At one point, two large wild dogs ran aggressively down the side of a steep embankment, growling and heading straight for me. Like lightning, my new friend jumped on the foremost canine quickly wrestling it to the ground as the two of them rolled like a buzz saw on the trail. Then as quickly, he quickly shifted across in front of me and clamped his powerful teeth into the hindquarters of the second assailant. The two attacking dogs squealed and ran back up the hill, and my trail dog that I now named scar, came and laid on the trail in front of me. I took out a piece of beef jerky and tentatively held it out, and he came warily forward and gently took it out of my hand.
At that moment, I came to realize what it must have been like when our ancestors first connected with a wolf. From that point on, Scar walked by my side and I shared many a philosophical thought as we worked our way down the steep mountain path. As we neared the bottom, I began to worry that he would be lost and perhaps even think that he could go with me, but as the trail reached the last of the high mountain villages, Scar rubbed against my leg and looked up at me as though saying goodbye, and then he turned and started back up the trail leaving an empty place in my heart.

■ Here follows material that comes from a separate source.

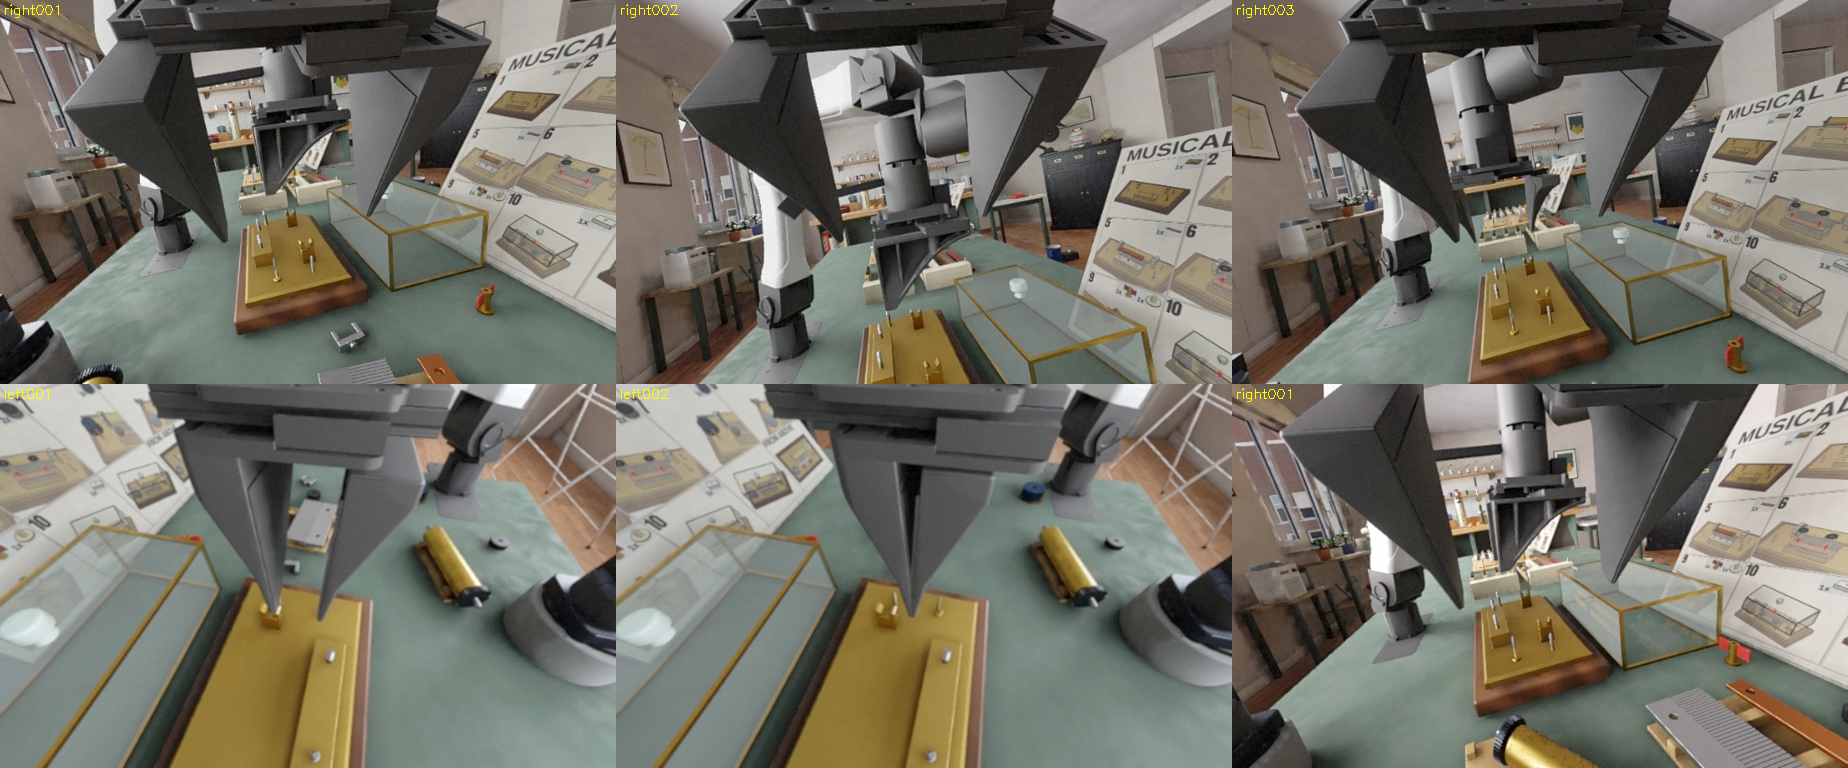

We all met in the last high village and accessed our physical condition. Each of us had really reached the end of our abilities and I couldn’t imagine gong any farther. Our guide told us that in order to make our flight connection back in Pokahara, we had to get down the rest of the mountain before dark. It was still a four-hour walk and my legs were starting to buckle with every step. Nina could no longer make it on her own, and several others needed assistance. At one point on the last leg of the journey down, Luc walked past me staring into space and didn’t even recognize me.
In the last two hours, my legs gave way entirely, and I sat down on trail and began to slide one stone step at a time on my butt. Eventually, I couldn’t even do that and so I just stopped, content to stay where I was until I either starved or died from exposure. In my life, I have never been challenged at such a level.
Then I saw a long piece of bamboo and crawled into the forest to retrieve it. I hadn’t seen any of the rest of our party for a couple of hours since the guides loaded several of them on small but powerful mountain ponies and I didn’t know if those still behind me had given up or were trying to continue forward like me.
I used the bamboo staff to rise to my feet, and started down again, literally one-step at a time. I have no memory how I made it down the steps, but as the stone steps gave way to dirt,
I sat down against a boulder to see if anyone else would come.
About thirty minutes later, Diane came shuffling down the trail. I could tell immediately that she was in as bad a shape as I.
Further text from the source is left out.